Cette visite n’est pas anodine. Elle permet au chancelier d’observer de près les innovations chinoises en IA matérielle. Ces technologies représentent à la fois une opportunité de collaboration et une menace concurrentielle pour les industries allemandes spécialisées dans l’automatisation et la robotique industrielle.

Les robots d’Unitree, avec leur agilité et leur prix attractif, pourraient bientôt concurrencer les solutions européennes sur les marchés mondiaux. Le chancelier, entouré de chefs d’entreprise, évalue sans doute les possibilités de partenariats ou les risques pour les acteurs allemands.

Siemens Energy et le volet énergétique

Le programme s’est poursuivi chez Siemens Energy, un géant allemand de l’énergie. Cette étape souligne l’importance des coopérations dans les secteurs stratégiques comme les énergies renouvelables et les infrastructures.

L’Allemagne cherche à exporter son savoir-faire en transition énergétique, tandis que la Chine investit massivement dans ces domaines.

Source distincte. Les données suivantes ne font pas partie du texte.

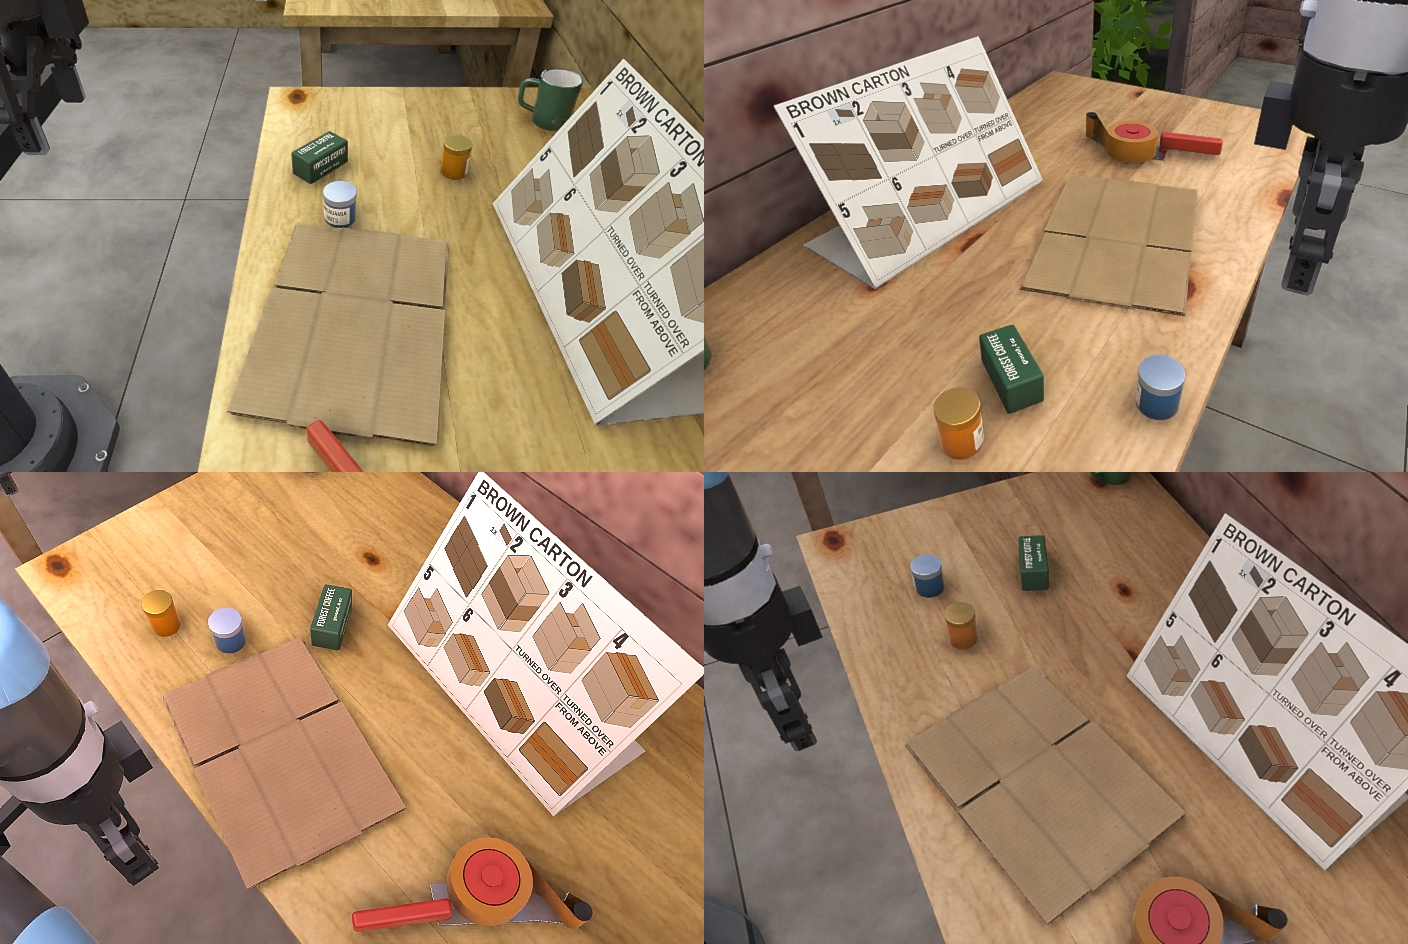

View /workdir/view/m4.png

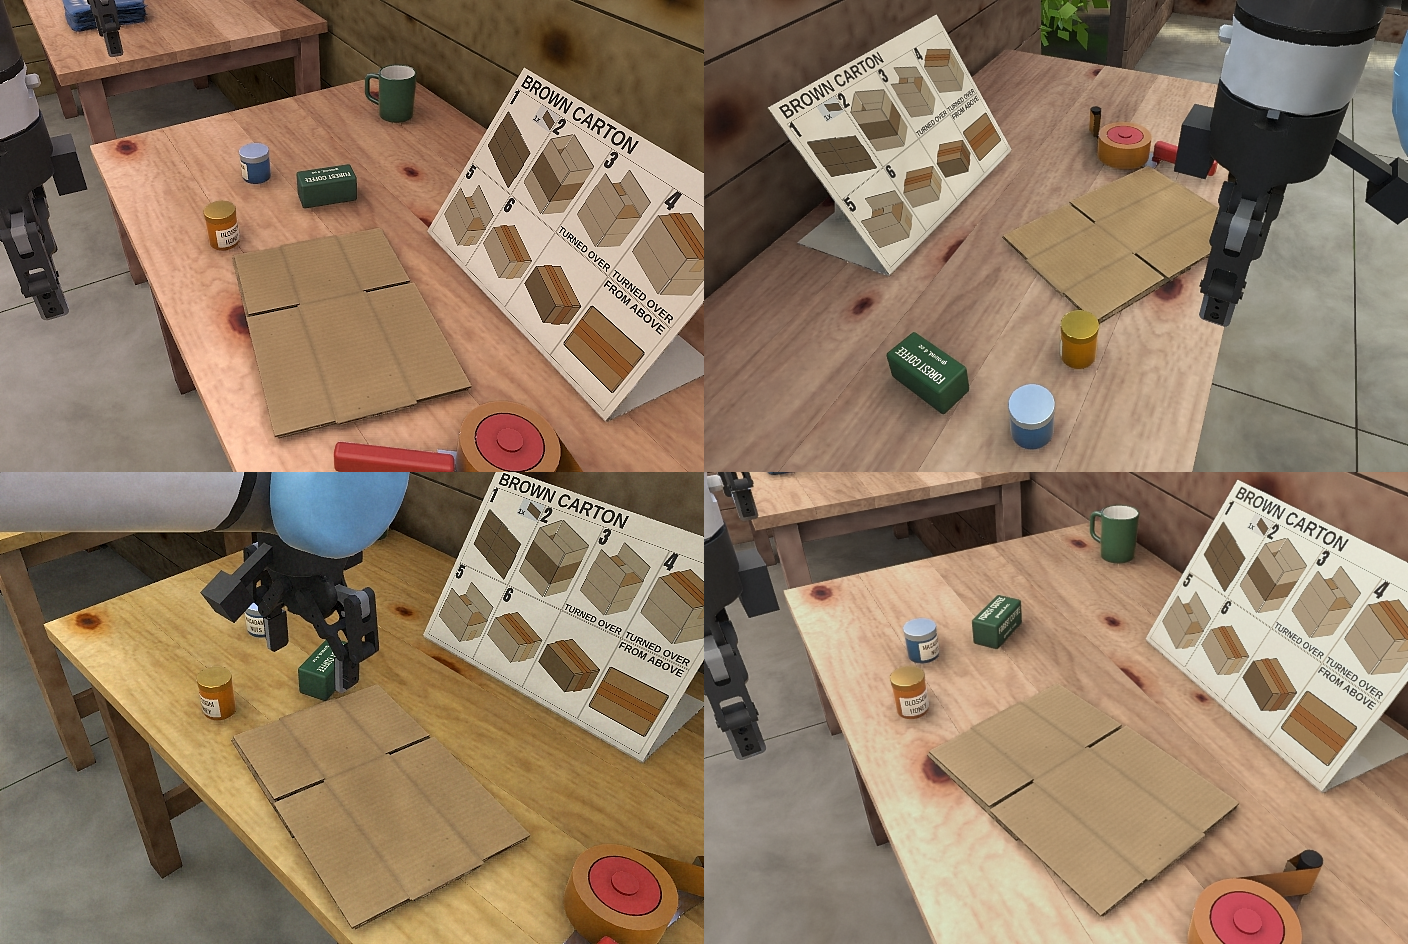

Les discussions ont probablement porté sur des projets communs, mais aussi sur les défis posés par les surcapacités chinoises dans certaines filières.

Après cette journée intense, Friedrich Merz a repris l’avion pour Berlin. Ce retour marque la fin d’un voyage court mais dense en annonces et en signaux politiques.

Les défis de la concurrence chinoise pour l’industrie allemande

L’Allemagne fait face à une pression inédite de la part des produits chinois. Dans l’automobile, les véhicules électriques chinois inondent les marchés, y compris européens. Les excédents de production en Chine accentuent cette tendance.

Le secteur automobile allemand, pilier de l’économie, subit de plein fouet cette évolution. Volkswagen, BMW et Mercedes, présents dans la délégation, ressentent directement cette concurrence accrue, tant en Chine qu’à l’export.

Mais le phénomène va au-delà. Dans la haute technologie, les composants électroniques, les batteries et maintenant la robotique voient émerger des acteurs chinois très agressifs sur les prix et l’innovation rapide.

– Surcapacités chinoises dans les véhicules électriques
– Concurrence accrue sur les marchés tiers
– Pression sur les marges des entreprises allemandes
– Besoin d’un rééquilibrage des échanges commerciaux

Ces points illustrent les craintes exprimées par le monde industriel allemand. Le chancelier Merz a insisté sur la nécessité d’une coopération plus juste, sans pour autant fermer la porte aux opportunités.

Contexte géopolitique et succession de visites européennes

Ce voyage s’inscrit dans une série de déplacements de dirigeants européens à Pékin. Français, Canadiens, Britanniques et d’autres ont précédé Merz. Tous cherchent à naviguer entre dépendance économique et protection des intérêts nationaux.

Parallèlement, les annonces américaines de droits de douane sous l’administration Trump ajoutent une couche de complexité. La Chine se positionne comme défenseure du multilatéralisme face à ces tensions transatlantiques.

Pour l’Allemagne, dépendante de la Chine pour ses exportations, le défi est de taille. Maintenir l’accès au marché chinois tout en protégeant ses industries devient une équation délicate.

Perspectives pour les relations sino-allemandes

La visite de Friedrich Merz pourrait marquer un tournant. En combinant annonces positives comme la commande Airbus et mises en garde claires, le chancelier pose les bases d’un dialogue franc.

Les entreprises allemandes présentes espèrent des retombées concrètes. De nouveaux contrats, des joint-ventures ou des protections contre la concurrence déloyale pourraient émerger de ces échanges.

Du côté chinois, l’accueil réservé à Merz montre une volonté de préserver les liens économiques. La Chine a besoin des technologies et des marchés européens autant que l’inverse.

Mais les tensions persistent. Les questions de subventions, de transferts de technologie et d’accès au marché restent au centre des débats. L’avenir dira si cette visite aura permis d’avancer vers une relation plus équilibrée.

En conclusion, Friedrich Merz a su incarner à la fois le promoteur commercial et le défenseur des intérêts allemands. Son approche pragmatique pourrait inspirer d’autres dirigeants européens face aux défis posés par la montée en puissance chinoise. Ce voyage, riche en symboles et en annonces, ouvre la voie à des mois de négociations intenses entre Berlin et Pékin.